元ネタの韓国映画は見ていませんが、まず社会の背景に即したアイディアが素晴らしいと思います。
二転三転する脚本と展開には「そう来るかぁ〜!」と唸りっぱなし。
伏線の張り方と回収の仕方が余りにも鮮やか過ぎて、鑑賞後、しばらく放心状態でした。
演出も最高で、特にオープニングの素晴らしさは、今まで見た映画の中で五本の指に入るかもしれません。
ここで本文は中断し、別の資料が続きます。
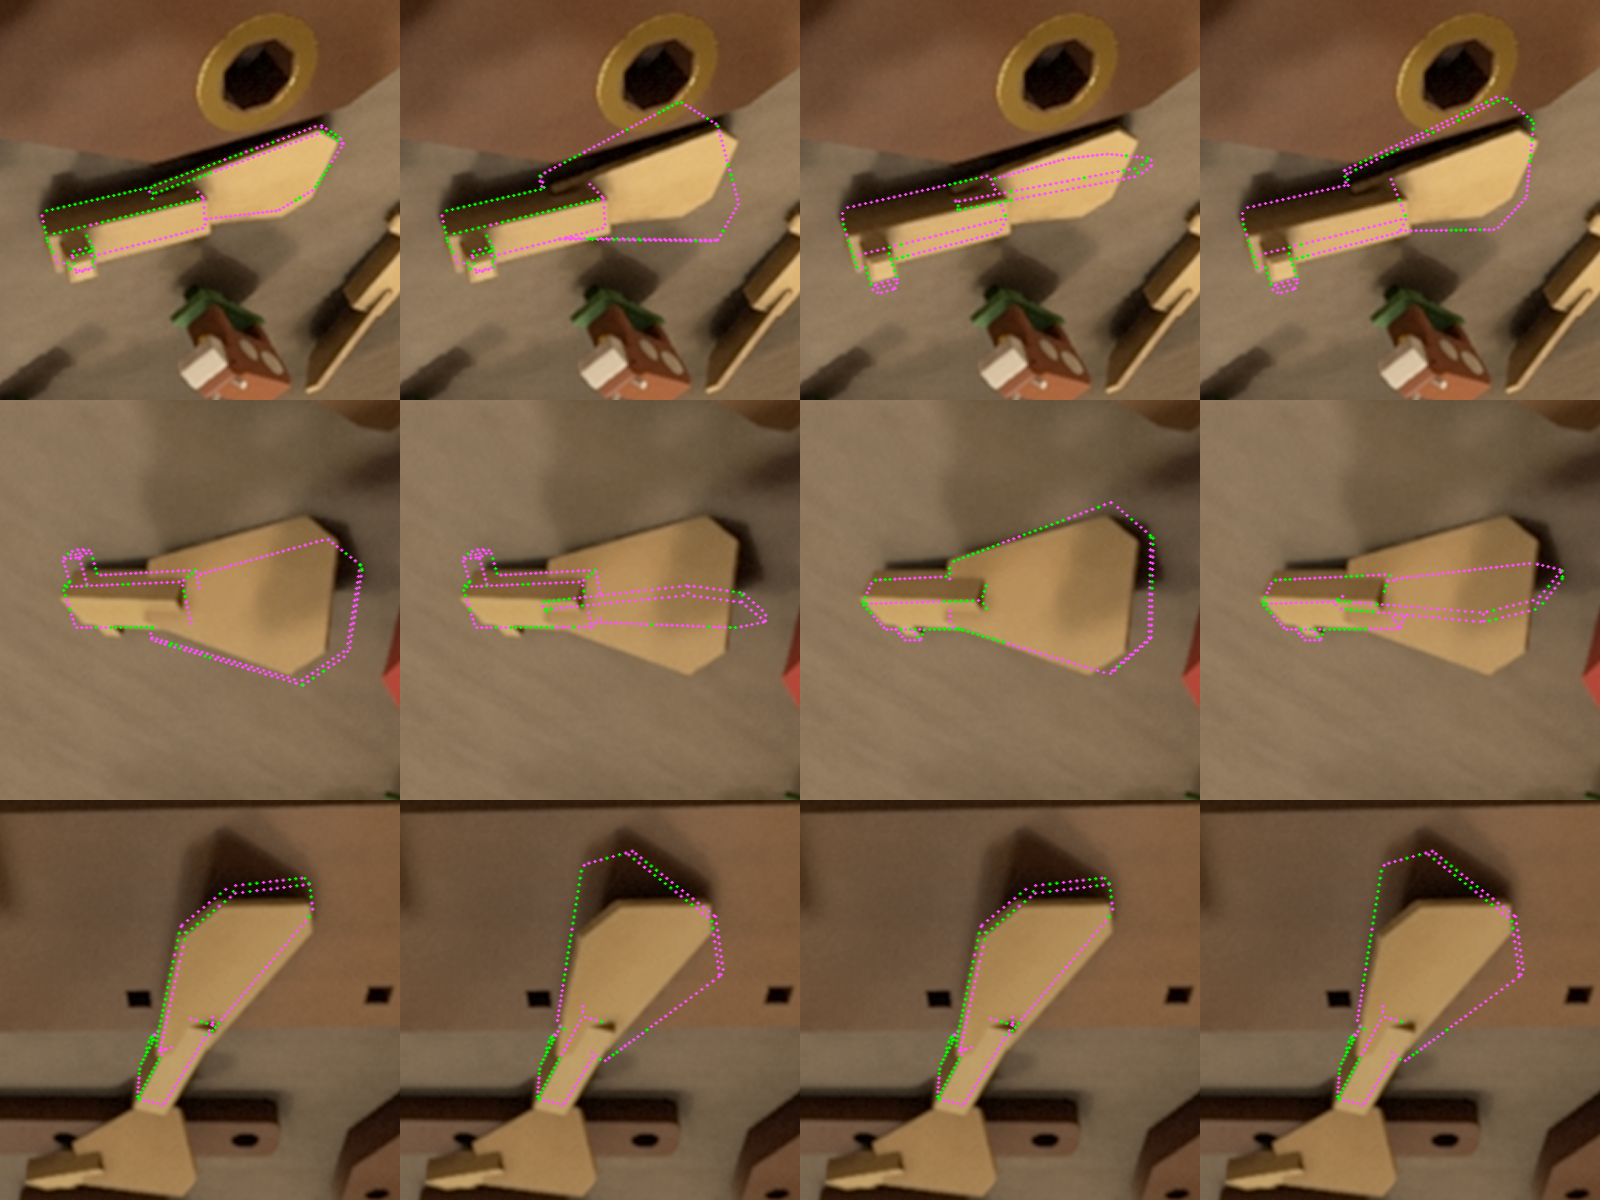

ここまで一気に作品に入り込める導入シーンは、正直言って初めてでした。
そして、特筆すべきは『音』。
音楽ではなく、『音』でこんなにストレスを感じるなんて思いもしなかったよ…。
映画館という密室の中で反響する『音』のせいで、滅茶苦茶胃がキリキリしました。
116分の間に胃潰瘍になるかと思った。
硬派な刑事の伊藤英明、『殺人犯』の藤原竜也を始め、演技派の俳優陣が各々の目的と性格に応じ、矛盾の無い動機で行動しているので「結局○○って何だったの?」のいうようなモヤモヤがほぼ無かった点も評価したいと思います。

難点を一つだけ挙げるとすれば、出版社の社員役のおねーさん(私の勉強不足で名前は存じません、すみません)がアニメ声過ぎて映画から浮いていたこと。
これが無ければ5点満点だったかもしれないのに…うーん、惜しかったな…。